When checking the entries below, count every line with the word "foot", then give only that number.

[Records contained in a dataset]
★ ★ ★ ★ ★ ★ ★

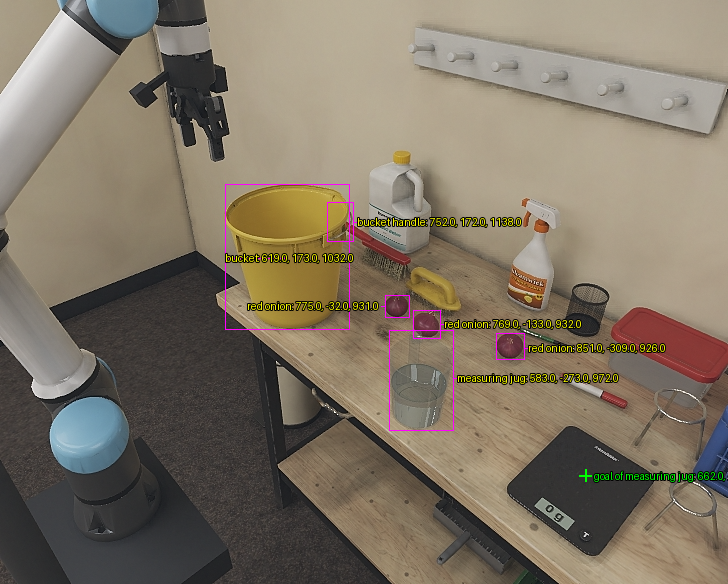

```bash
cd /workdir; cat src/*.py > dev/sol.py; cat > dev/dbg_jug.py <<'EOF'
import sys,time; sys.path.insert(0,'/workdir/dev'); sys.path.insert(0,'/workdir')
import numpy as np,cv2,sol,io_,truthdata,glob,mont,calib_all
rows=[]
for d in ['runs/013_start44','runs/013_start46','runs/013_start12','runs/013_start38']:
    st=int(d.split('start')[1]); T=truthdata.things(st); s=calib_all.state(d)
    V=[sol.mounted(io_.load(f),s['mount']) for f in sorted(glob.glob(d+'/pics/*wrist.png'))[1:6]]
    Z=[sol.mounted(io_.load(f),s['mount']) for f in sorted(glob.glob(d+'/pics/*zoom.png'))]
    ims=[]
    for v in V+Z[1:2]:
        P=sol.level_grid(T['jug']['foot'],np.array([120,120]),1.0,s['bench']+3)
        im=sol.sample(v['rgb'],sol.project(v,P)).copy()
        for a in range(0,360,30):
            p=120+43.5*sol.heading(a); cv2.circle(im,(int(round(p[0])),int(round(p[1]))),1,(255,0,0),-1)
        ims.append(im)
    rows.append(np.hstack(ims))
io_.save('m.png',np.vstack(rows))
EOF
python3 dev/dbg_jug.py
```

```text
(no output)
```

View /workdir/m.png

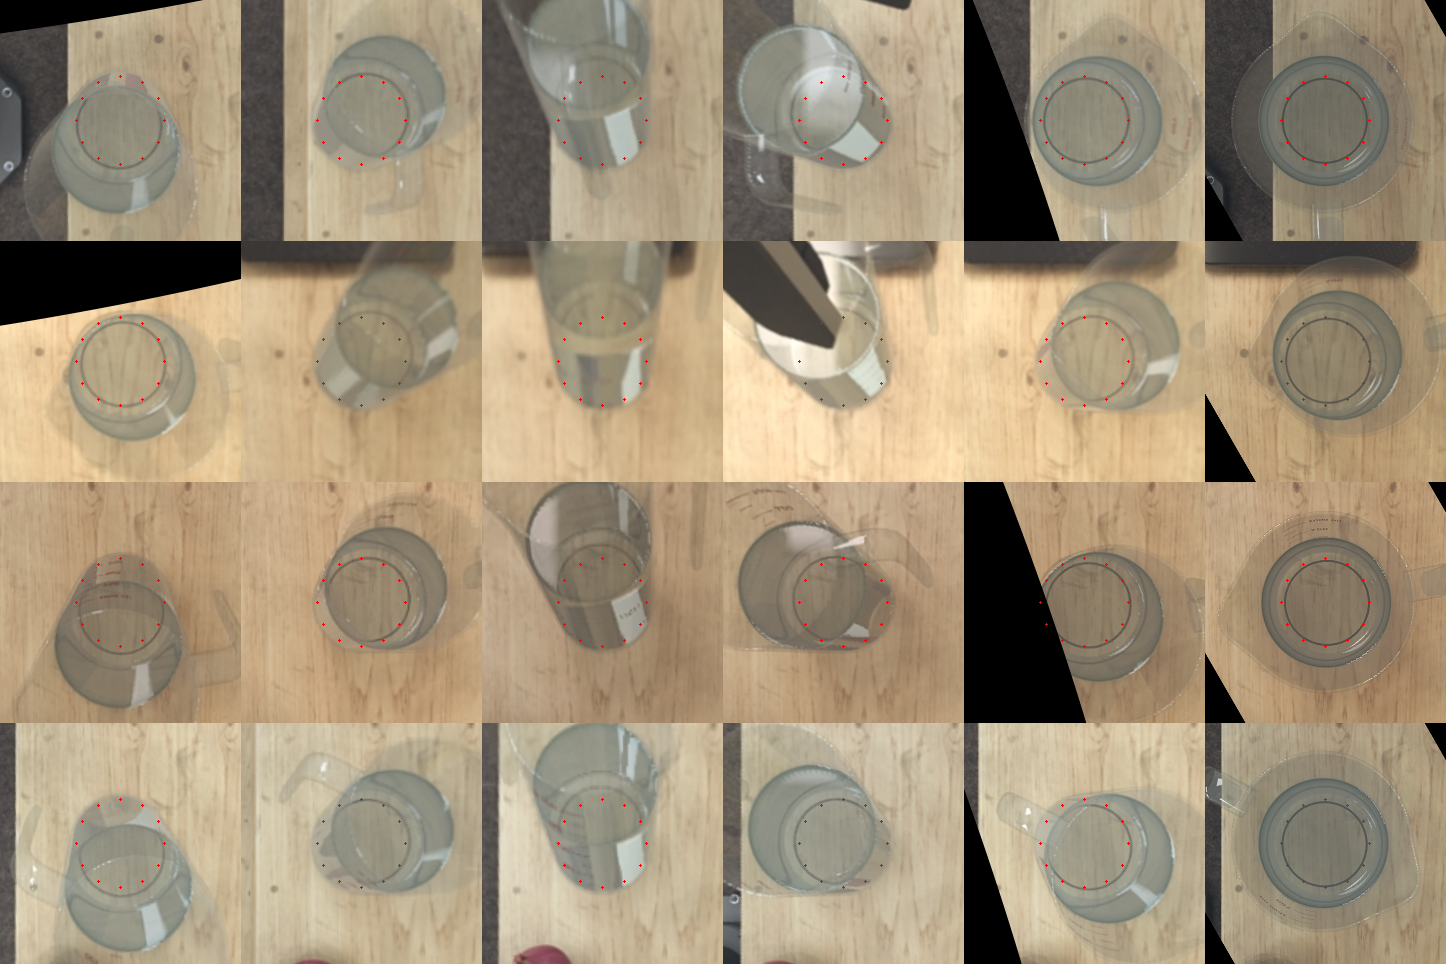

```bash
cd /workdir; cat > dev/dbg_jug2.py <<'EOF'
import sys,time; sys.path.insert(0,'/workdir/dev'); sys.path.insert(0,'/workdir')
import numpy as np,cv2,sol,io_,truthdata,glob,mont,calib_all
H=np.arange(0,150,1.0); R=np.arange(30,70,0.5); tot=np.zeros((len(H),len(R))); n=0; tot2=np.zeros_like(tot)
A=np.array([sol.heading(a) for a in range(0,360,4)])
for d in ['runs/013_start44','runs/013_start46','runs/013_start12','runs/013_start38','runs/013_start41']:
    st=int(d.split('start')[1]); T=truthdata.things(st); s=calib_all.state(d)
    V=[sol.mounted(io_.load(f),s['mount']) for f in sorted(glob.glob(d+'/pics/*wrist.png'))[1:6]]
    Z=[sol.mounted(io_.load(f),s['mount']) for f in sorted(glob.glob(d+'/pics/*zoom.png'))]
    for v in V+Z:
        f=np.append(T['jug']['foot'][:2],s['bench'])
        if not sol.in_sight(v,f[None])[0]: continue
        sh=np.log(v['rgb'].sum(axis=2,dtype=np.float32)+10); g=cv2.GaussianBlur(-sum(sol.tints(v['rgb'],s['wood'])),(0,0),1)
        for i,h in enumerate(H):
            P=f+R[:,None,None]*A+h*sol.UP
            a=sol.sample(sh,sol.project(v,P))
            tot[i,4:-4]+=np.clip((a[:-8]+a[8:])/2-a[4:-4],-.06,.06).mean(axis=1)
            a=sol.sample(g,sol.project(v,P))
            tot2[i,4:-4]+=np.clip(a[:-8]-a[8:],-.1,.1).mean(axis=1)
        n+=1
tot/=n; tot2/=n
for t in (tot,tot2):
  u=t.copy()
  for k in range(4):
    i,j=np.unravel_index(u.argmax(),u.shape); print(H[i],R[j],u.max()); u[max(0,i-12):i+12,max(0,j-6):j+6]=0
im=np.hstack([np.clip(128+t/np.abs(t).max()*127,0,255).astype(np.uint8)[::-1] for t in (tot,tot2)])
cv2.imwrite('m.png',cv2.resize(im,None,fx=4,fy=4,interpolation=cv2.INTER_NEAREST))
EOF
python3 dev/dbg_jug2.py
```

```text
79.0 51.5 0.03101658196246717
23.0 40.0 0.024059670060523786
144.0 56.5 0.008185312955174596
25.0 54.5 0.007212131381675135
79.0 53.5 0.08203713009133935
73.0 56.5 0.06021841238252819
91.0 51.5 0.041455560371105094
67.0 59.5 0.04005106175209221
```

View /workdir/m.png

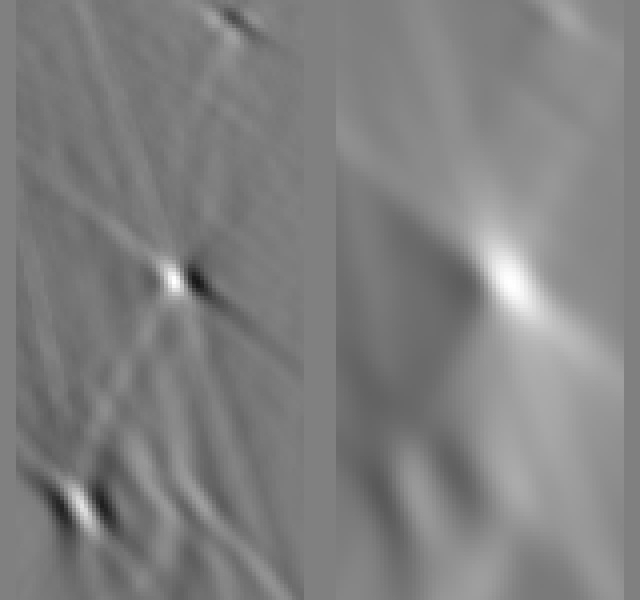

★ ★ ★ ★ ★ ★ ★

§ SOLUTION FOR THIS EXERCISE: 2